Вечером, когда измученные работой пленные лежали на нарах, Юрась спросил:
— Вас как взяли в плен, товарищ Кротов? Раненым?
— Не зови ты меня, сынок, товарищем, — отозвался Кротов. — Немцы от этого слова чумеют. Зови просто дядя Егор. А взяли меня совсем не раненым, забрали здоровехонького, целехонького, голыми руками, как птенчика из гнезда. Да… — Он умолк, должно быть переживая вновь свою недавнюю беду. — А было дело вот как, — услышал снова Юрась его сиплый голос. — Попали мы в окружение, пошел я в разведку, отбился от своих и плутал голодный в лесу, может, неделю, а может, и боле. На который-то лень вышел я под вечер к хутору. Дождался в кустах ночи, постучался в хату. Пустила меня хозяйка переночевать, успокоила: гадов нет, не появлялись еще. Два дня я у нее прожил, ел досыта, спал в тепле. Только стала меня совесть поедом есть: товарищи мои бьются, кровью умываются, а я чаи распиваю, топориком тюкаю — забор хозяйке лажу. В общем, выбрал я ночь потемнее, дала мне она мужнюю тужурку, кепку старую, сухарей, сала не пожалела. Стал я пробираться на восток, к своим. Шагал, конечное дело, ночью, днем в лесу отсыпался. Как-то на рассвете выхожу к окраине, как говорится, населенного пункта. Гляжу — не деревня это, похоже — городишко. Вот уж, думаю, некстати: в городе немцев, поди, что тараканов за печкой. Поблизости домик стоит, двор забором деревянным обнесен. Подошел к забору, слышу, во дворе — вжик-вжик… вжик-вжик… Глянул в щелку — парень рубанком доски стругает. Ладно так работает, видать, в охотку. Вот, думаю, повезло: на рабочего человека наткнулся. Разузнаю у него, где фронт, пережду дотемна — и снова в путь-дорогу…

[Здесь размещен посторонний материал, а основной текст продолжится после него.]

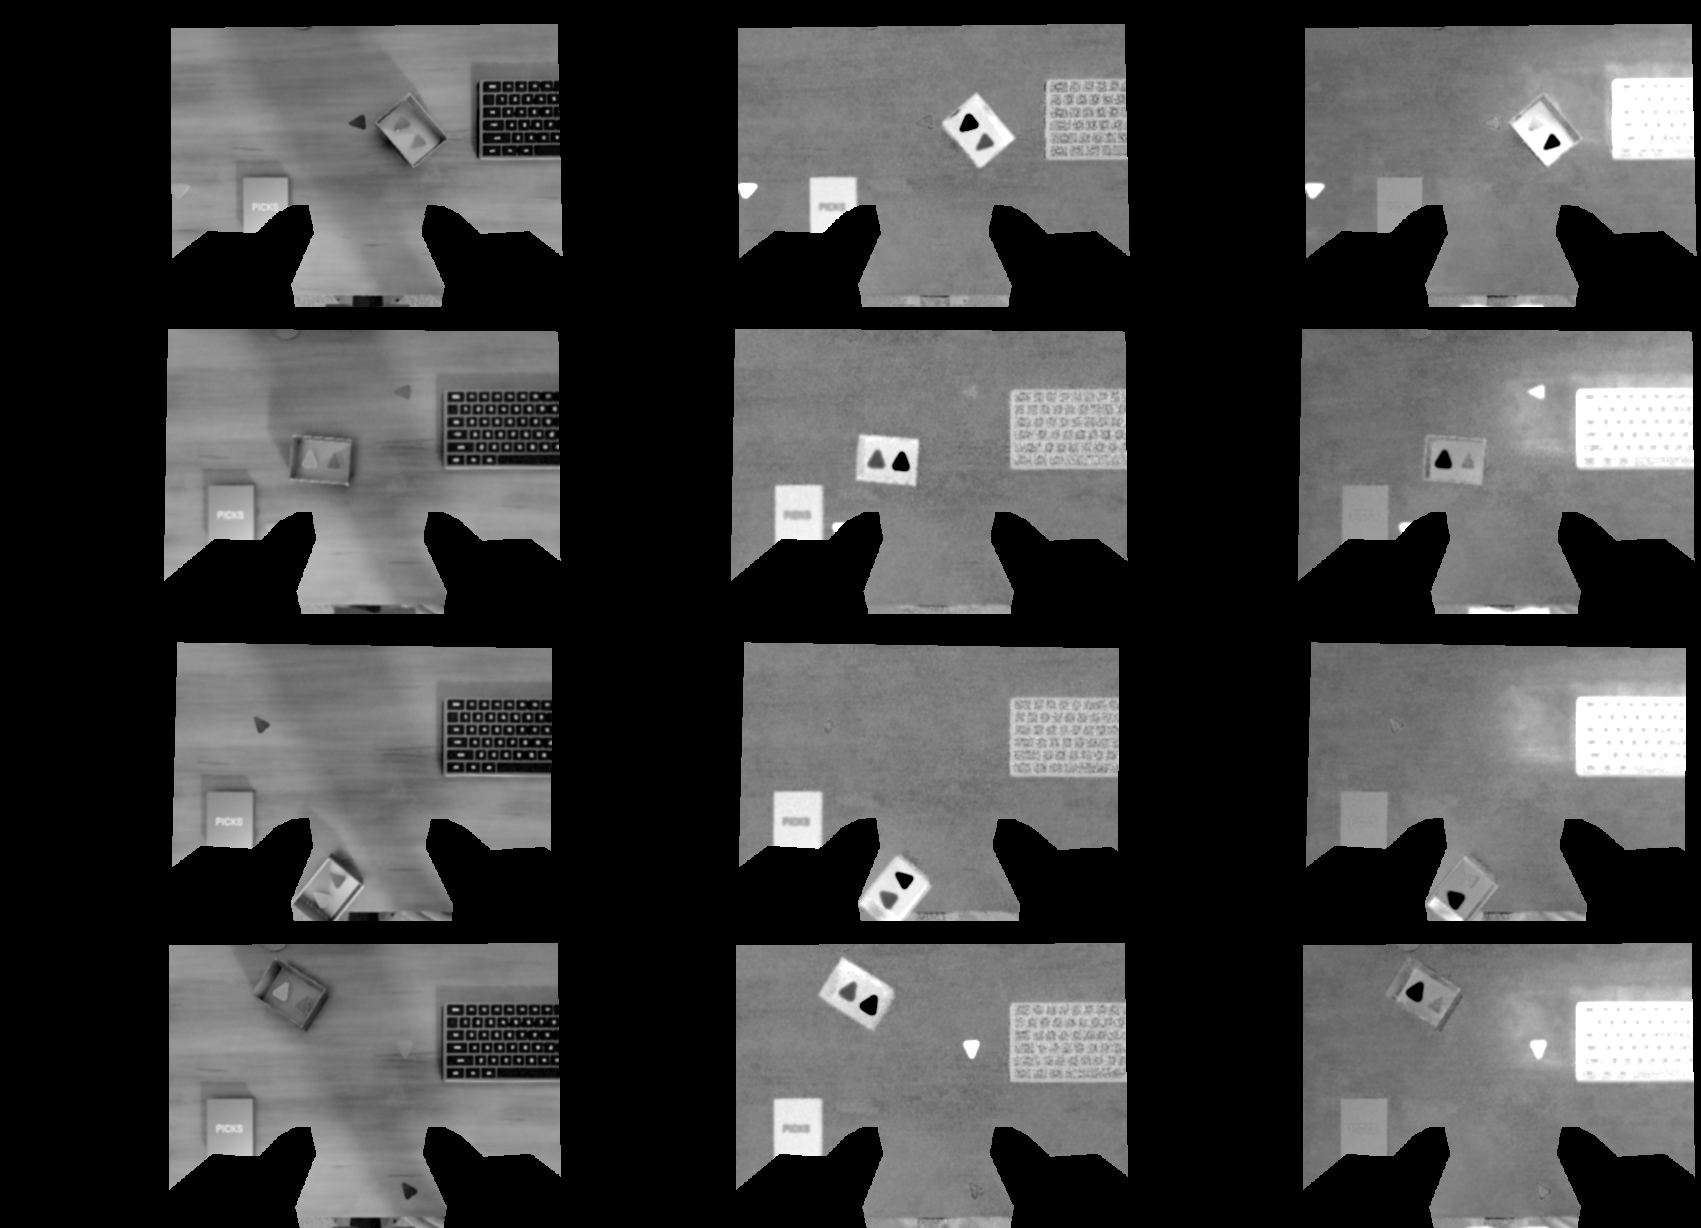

Стукнул в калитку, парень открывает, ничего не спрашивает. Без слов обо всем догадался.
Завел он меня в сарай, принес хлеба, молока — угощает. Ем я, а сам жду, когда вопросы будут. И точно.
— Кем в армии был? — спрашивает. — До войны чем занимался?
Отвечаю ему: "В армии связистом был, а до войны на заводе фрезеровщиком работал". Потом он говорит:
"Славные у тебя на руке часики. Поди, немало за них дал?" А я за них ничего не давал, это мне премия от завода была.
Съел я хлеб, выпил молоко — хозяин подушку принес из дому. "Отсыпайся, — говорит, — потому неизвестно, когда теперь снова на подушке спать будешь". И так это заботливо сено под голову мне подложил, тужуркой моей меня накрыл. И пошей из сарая. Слышу, замок на дверь навешивает. "Хитер, — смекаю, — человек. Раз замок висит, кому в голову придет, что здесь кто-то прячется?"
Заснул я, как в омут провалился. Не помню, сколько спал, только проснулся оттого, что кто-то меня за плечи трясет. В полутьме вижу, хозяин стоит надо мной, улыбается приветливо, рот от уха до уха растянут.
— Каково спалось? — спрашивает. — Не серчай, что разбудил. Дело того требует.
Тут он отошел в сторону, и показалось мне, что я еще сплю и сон страшный вижу: стоят у двери два фашиста, автоматы наизготовку! Бросились они меня обыскивать, ничего не нашли, а все равно один гад пнул ногой в живот. А я-то, веришь ли, о чем подумал? Хозяина пожалел! Не пощадят, дескать, его фашисты: красноармейца укрыл.
"Прости, — говорю, — добрый человек, из-за меня ты в беду попал!" А он схватил мою тужурку и на себя напяливает. "И часики, — говорит, — сымай. Они тебе боле ни к чему!"